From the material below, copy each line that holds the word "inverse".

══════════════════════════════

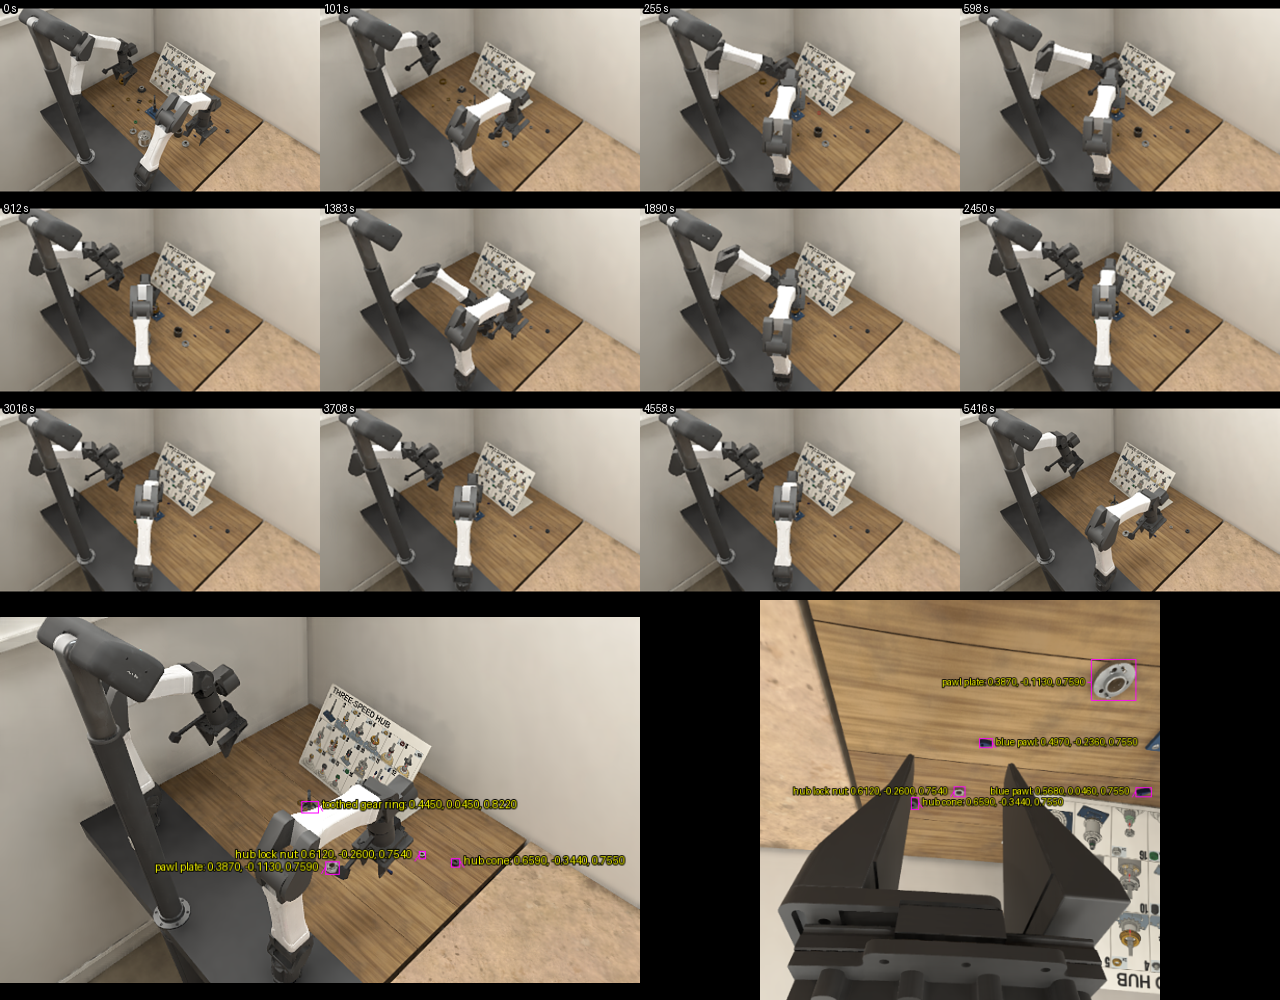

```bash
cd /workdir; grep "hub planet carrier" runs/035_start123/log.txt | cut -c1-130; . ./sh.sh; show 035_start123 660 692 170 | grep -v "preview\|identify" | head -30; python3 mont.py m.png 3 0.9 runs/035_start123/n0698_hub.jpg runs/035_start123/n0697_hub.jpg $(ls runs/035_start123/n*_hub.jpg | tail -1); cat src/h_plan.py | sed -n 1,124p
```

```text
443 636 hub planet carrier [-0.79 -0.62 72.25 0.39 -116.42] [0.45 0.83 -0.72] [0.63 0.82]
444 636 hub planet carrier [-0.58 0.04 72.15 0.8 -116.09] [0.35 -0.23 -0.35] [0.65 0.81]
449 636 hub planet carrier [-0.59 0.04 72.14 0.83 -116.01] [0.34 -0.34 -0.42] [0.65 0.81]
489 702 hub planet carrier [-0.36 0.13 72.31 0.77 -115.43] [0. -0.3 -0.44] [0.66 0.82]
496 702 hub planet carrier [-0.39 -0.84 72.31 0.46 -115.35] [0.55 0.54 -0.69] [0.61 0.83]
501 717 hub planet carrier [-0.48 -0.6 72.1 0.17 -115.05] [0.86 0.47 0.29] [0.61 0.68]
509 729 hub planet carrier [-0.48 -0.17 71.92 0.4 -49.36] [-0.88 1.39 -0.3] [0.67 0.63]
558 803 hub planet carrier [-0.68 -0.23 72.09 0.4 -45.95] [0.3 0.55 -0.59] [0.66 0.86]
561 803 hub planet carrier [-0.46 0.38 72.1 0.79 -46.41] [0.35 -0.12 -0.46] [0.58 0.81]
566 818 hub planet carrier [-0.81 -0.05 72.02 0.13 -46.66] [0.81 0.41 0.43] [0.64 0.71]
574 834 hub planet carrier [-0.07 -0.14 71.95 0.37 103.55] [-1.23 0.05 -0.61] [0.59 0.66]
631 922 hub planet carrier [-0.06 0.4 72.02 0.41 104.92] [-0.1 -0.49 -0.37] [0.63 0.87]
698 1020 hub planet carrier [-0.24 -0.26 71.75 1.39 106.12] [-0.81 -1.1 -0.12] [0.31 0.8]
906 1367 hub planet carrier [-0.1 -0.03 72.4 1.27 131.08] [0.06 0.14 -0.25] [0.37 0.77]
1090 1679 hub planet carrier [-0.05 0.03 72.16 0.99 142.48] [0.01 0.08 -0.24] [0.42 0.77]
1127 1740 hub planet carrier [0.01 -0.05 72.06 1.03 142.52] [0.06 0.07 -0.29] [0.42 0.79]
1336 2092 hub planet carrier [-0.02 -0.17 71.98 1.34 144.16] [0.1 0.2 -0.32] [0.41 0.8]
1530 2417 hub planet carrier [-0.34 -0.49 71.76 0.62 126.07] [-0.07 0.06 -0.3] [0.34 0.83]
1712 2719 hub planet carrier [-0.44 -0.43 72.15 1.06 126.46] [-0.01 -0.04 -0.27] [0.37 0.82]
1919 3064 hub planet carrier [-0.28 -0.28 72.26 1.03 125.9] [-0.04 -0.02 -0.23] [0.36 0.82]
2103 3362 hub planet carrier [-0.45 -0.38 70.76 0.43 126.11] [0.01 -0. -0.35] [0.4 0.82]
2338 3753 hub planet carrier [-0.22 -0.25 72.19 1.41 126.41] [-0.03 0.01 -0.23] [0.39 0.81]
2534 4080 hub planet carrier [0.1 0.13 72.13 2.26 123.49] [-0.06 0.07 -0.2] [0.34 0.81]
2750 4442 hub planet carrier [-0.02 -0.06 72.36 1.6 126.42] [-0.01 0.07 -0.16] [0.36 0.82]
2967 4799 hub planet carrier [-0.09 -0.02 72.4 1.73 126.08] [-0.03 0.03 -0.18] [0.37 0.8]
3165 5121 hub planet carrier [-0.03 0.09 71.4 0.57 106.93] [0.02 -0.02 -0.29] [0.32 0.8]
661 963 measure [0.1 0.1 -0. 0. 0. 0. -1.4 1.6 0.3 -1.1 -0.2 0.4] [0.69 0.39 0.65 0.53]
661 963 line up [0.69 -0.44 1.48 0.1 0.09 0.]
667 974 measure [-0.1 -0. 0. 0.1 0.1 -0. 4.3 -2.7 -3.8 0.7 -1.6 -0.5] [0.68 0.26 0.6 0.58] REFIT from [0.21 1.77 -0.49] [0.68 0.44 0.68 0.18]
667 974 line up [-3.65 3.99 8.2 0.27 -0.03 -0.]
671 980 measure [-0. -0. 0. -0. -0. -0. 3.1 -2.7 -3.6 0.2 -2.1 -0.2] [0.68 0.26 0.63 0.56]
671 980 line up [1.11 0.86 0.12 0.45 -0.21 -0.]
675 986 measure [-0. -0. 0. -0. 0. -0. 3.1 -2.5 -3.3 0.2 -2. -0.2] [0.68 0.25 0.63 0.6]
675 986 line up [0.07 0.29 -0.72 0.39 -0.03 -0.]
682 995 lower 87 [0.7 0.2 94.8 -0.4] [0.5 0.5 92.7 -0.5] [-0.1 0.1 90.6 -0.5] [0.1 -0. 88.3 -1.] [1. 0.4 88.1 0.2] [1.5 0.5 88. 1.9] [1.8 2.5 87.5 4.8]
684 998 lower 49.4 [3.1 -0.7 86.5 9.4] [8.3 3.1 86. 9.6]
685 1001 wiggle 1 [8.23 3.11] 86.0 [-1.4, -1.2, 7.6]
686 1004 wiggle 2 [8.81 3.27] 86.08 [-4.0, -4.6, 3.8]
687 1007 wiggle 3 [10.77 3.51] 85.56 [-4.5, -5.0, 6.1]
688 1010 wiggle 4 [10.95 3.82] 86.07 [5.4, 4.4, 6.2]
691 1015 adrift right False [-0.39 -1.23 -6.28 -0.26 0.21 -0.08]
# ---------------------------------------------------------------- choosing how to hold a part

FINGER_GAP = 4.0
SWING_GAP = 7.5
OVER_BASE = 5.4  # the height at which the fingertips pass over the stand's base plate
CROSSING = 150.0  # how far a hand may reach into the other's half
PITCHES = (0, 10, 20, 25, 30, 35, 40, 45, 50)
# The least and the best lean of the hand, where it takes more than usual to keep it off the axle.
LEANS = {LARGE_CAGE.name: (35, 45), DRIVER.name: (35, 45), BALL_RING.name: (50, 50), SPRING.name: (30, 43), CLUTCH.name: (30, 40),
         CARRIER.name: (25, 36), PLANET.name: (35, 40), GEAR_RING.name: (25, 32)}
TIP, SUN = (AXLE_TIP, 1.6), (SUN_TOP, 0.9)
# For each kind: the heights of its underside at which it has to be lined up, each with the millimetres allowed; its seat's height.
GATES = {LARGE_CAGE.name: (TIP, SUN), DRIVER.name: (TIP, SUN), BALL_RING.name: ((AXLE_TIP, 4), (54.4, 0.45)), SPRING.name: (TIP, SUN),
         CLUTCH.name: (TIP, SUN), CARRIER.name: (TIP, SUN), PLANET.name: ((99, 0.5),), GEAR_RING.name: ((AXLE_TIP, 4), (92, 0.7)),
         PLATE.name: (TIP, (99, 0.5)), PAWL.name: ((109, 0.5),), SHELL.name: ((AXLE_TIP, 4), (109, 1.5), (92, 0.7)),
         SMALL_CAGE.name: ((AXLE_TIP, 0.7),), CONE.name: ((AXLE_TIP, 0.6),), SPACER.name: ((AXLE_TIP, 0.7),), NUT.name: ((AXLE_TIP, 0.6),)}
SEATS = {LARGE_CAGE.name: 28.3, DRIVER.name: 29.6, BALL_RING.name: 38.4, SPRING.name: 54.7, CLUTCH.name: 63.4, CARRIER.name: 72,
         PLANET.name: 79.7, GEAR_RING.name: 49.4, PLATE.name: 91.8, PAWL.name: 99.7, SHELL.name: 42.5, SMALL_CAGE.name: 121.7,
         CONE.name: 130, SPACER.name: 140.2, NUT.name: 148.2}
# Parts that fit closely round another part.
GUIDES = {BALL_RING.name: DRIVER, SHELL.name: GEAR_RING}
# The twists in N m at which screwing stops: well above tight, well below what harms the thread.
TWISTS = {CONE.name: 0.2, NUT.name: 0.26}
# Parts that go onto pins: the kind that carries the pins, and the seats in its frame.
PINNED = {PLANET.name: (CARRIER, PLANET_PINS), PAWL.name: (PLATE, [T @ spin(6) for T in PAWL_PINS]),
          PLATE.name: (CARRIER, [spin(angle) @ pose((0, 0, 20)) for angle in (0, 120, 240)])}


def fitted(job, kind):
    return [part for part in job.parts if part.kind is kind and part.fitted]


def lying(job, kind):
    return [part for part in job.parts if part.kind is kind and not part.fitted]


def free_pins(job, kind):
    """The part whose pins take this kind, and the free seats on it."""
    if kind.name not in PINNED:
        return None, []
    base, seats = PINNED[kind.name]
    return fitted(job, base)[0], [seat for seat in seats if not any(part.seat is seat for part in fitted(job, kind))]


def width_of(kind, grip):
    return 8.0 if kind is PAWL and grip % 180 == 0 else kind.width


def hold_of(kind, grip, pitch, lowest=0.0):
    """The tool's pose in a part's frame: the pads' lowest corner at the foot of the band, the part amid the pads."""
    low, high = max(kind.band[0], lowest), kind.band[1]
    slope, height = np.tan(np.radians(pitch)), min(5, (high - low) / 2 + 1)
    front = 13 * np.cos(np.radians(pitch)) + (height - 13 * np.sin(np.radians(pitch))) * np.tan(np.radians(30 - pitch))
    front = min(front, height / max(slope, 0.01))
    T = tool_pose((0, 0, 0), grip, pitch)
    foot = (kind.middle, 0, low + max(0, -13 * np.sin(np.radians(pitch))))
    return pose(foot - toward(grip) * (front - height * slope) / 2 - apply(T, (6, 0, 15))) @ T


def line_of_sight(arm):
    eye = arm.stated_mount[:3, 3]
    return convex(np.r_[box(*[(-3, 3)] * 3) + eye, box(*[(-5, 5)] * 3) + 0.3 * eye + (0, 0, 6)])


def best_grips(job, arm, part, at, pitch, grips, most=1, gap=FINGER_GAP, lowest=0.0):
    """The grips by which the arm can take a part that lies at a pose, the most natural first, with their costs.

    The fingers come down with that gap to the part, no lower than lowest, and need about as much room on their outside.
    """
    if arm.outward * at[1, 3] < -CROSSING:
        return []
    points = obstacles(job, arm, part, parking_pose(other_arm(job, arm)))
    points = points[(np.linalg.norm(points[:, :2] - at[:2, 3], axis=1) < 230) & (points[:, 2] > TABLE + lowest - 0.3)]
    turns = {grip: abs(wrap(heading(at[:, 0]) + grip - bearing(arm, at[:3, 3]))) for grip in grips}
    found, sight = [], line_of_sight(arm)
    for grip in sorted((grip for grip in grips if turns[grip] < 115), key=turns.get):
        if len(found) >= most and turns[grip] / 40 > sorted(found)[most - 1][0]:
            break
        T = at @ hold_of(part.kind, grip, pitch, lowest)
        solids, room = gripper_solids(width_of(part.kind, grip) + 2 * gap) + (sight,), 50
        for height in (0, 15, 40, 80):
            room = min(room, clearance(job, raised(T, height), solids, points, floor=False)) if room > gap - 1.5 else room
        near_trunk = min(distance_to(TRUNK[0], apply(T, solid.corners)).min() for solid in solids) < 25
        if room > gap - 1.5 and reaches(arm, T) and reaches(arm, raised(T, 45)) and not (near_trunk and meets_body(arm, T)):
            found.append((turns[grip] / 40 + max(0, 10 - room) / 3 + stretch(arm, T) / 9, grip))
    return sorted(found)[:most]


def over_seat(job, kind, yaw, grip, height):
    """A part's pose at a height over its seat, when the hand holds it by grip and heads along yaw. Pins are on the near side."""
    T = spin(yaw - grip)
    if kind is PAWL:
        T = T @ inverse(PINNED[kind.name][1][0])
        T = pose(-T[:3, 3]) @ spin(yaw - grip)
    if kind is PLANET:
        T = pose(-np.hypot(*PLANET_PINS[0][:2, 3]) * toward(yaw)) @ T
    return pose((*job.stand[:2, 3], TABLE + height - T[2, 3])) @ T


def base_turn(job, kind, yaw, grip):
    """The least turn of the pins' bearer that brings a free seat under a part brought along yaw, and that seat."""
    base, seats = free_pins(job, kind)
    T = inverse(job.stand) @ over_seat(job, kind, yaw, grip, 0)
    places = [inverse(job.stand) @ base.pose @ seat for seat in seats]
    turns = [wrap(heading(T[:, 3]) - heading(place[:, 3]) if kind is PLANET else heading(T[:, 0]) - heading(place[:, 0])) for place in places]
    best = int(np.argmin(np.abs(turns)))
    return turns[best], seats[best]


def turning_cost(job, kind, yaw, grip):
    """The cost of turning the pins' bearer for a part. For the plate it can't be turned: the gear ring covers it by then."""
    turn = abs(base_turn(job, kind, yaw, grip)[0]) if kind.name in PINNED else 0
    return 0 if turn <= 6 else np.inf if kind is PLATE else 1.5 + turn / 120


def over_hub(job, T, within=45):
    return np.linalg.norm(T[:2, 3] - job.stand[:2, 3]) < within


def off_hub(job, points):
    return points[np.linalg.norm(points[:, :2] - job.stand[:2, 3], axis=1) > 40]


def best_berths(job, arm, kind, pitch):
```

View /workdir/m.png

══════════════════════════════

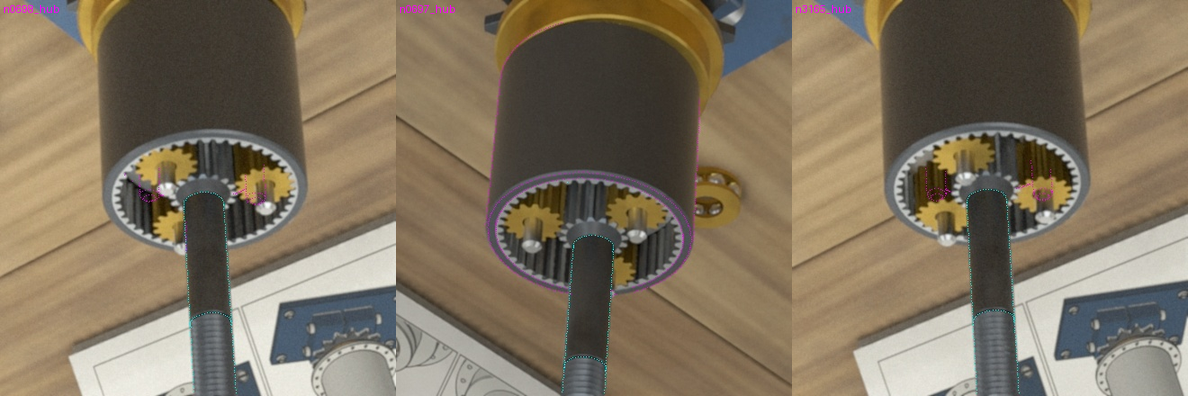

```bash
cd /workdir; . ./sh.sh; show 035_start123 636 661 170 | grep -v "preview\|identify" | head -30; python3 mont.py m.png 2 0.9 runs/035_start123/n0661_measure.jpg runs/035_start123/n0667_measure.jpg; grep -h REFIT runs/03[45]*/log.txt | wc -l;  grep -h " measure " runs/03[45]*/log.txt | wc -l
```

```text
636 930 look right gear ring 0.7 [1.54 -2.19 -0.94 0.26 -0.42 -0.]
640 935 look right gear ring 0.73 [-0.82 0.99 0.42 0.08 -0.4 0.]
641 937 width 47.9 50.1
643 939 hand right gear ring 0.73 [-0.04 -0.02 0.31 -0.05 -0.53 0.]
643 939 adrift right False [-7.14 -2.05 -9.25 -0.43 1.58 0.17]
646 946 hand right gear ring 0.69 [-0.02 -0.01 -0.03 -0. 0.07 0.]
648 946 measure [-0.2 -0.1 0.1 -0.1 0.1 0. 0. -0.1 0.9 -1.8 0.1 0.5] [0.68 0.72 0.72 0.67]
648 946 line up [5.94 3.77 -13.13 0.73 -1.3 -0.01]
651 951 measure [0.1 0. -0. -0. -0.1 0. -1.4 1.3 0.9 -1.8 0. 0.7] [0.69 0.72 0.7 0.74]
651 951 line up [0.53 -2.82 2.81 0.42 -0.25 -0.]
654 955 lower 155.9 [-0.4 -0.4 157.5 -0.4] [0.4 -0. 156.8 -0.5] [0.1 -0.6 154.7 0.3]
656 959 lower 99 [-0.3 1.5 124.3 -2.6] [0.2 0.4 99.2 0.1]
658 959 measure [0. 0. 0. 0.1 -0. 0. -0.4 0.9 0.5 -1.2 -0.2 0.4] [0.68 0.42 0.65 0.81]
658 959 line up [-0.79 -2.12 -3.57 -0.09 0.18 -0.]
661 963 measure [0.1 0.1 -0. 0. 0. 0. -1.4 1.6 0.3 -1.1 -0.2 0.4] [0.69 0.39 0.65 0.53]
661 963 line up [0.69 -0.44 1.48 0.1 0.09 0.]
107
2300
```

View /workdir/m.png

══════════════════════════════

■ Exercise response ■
        T = T @ inverse(PINNED[kind.name][1][0])
    T = inverse(job.stand) @ over_seat(job, kind, yaw, grip, 0)
    places = [inverse(job.stand) @ base.pose @ seat for seat in seats]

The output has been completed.